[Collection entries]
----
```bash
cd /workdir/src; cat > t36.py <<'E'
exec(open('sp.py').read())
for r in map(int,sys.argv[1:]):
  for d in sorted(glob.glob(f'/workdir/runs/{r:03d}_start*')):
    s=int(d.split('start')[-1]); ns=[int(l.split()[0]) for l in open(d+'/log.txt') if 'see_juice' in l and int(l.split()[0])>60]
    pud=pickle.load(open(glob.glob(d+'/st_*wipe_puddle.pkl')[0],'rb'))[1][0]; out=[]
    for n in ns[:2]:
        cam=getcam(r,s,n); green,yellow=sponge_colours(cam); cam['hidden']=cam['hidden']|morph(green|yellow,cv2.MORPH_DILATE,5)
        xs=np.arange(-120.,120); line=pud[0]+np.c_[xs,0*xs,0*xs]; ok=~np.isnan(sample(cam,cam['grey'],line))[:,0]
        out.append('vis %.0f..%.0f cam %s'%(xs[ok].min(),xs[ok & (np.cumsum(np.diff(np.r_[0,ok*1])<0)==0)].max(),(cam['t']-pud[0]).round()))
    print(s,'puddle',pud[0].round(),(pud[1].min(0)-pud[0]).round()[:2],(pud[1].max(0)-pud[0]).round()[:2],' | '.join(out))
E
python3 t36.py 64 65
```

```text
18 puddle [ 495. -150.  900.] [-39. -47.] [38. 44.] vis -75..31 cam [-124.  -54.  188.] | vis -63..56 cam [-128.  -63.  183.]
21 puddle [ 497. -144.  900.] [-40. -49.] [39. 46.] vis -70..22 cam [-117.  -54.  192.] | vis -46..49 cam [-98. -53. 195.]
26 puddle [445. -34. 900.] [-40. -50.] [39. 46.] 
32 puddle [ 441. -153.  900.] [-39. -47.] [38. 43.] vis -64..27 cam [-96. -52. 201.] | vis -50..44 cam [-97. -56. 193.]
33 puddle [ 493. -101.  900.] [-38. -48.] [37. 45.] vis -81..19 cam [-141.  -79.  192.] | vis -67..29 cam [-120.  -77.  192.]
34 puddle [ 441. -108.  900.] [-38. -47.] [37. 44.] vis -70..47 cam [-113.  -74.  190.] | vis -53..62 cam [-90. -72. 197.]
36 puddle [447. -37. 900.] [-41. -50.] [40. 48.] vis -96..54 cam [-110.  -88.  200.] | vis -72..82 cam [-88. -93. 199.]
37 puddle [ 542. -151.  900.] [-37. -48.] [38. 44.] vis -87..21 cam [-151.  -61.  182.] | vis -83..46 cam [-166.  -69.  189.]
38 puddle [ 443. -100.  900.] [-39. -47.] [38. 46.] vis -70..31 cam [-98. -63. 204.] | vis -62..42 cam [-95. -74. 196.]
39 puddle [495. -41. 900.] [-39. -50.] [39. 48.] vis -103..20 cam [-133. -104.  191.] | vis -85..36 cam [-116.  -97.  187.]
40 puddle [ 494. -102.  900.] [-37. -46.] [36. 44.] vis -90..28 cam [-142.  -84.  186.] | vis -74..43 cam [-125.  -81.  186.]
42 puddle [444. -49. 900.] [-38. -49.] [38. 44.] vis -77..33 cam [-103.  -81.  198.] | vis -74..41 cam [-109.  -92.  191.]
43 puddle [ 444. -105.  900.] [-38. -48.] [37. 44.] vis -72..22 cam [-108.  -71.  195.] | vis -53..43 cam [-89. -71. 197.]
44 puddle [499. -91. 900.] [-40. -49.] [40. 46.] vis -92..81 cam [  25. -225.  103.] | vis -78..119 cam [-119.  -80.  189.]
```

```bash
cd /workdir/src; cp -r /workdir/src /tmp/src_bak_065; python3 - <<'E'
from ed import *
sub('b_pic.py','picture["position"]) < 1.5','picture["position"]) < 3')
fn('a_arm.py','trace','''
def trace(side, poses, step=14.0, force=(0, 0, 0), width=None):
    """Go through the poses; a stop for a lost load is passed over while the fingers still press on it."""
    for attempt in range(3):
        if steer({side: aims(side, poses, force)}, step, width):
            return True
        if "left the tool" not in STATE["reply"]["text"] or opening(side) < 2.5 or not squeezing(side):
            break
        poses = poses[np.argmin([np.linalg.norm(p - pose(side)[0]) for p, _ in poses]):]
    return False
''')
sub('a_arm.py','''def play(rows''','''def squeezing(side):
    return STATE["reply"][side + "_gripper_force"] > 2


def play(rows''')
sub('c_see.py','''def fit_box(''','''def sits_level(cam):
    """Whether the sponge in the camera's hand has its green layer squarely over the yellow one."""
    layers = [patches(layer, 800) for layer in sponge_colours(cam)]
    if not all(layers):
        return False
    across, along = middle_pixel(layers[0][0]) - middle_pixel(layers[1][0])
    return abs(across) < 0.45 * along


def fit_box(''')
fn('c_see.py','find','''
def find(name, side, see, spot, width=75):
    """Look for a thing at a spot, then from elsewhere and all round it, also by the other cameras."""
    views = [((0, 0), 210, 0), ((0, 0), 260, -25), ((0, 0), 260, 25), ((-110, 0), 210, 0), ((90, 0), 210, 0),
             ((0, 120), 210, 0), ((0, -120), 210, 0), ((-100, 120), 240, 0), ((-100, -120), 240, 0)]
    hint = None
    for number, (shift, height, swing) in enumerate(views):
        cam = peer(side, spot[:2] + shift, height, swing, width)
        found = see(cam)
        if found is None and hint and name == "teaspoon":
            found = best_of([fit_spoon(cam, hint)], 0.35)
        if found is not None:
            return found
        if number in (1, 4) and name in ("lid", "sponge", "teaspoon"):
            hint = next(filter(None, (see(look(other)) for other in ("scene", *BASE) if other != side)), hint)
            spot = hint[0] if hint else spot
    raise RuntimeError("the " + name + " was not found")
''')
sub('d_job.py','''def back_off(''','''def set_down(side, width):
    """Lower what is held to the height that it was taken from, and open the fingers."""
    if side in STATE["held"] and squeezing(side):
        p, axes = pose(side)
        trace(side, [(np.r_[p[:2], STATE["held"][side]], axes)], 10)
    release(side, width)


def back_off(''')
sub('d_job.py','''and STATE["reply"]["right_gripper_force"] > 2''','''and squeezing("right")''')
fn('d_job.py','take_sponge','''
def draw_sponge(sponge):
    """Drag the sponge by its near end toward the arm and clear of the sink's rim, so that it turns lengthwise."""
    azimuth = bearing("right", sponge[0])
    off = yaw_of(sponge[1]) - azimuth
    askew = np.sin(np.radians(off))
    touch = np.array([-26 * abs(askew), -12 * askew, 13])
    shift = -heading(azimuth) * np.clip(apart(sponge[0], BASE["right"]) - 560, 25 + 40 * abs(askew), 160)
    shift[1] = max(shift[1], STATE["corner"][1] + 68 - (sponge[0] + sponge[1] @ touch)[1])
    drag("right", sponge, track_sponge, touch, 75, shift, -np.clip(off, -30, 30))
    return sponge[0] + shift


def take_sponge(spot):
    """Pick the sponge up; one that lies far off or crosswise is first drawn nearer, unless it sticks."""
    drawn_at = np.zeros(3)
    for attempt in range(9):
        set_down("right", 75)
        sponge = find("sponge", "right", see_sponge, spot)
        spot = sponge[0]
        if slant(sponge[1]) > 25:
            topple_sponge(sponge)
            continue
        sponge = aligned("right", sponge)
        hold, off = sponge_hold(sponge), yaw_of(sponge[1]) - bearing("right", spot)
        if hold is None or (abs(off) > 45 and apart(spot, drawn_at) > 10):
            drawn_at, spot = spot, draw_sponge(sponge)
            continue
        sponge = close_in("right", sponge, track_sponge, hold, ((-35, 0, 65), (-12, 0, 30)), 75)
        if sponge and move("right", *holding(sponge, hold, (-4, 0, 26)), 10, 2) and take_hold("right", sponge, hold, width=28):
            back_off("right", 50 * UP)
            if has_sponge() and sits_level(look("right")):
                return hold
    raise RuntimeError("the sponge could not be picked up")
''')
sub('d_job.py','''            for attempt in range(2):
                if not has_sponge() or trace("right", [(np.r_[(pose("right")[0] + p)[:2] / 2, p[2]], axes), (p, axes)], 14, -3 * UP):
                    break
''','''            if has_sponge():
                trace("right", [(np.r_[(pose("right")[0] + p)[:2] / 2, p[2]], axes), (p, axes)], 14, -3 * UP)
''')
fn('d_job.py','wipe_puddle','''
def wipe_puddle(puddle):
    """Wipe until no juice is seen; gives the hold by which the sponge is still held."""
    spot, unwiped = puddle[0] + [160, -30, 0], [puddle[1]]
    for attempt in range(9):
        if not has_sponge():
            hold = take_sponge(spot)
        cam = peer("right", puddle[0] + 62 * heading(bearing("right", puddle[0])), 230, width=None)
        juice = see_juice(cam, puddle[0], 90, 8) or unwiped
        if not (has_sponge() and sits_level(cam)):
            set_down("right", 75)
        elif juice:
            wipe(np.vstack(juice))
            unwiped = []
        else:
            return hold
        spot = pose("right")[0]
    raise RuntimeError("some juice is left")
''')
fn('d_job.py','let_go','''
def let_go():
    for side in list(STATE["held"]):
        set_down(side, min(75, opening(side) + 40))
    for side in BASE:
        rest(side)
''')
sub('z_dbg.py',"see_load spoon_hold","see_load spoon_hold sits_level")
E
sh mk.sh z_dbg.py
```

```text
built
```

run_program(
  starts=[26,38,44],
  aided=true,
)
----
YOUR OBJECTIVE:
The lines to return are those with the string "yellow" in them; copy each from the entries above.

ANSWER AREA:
        cam=getcam(r,s,n); green,yellow=sponge_colours(cam); cam['hidden']=cam['hidden']|morph(green|yellow,cv2.MORPH_DILATE,5)
    """Whether the sponge in the camera's hand has its green layer squarely over the yellow one."""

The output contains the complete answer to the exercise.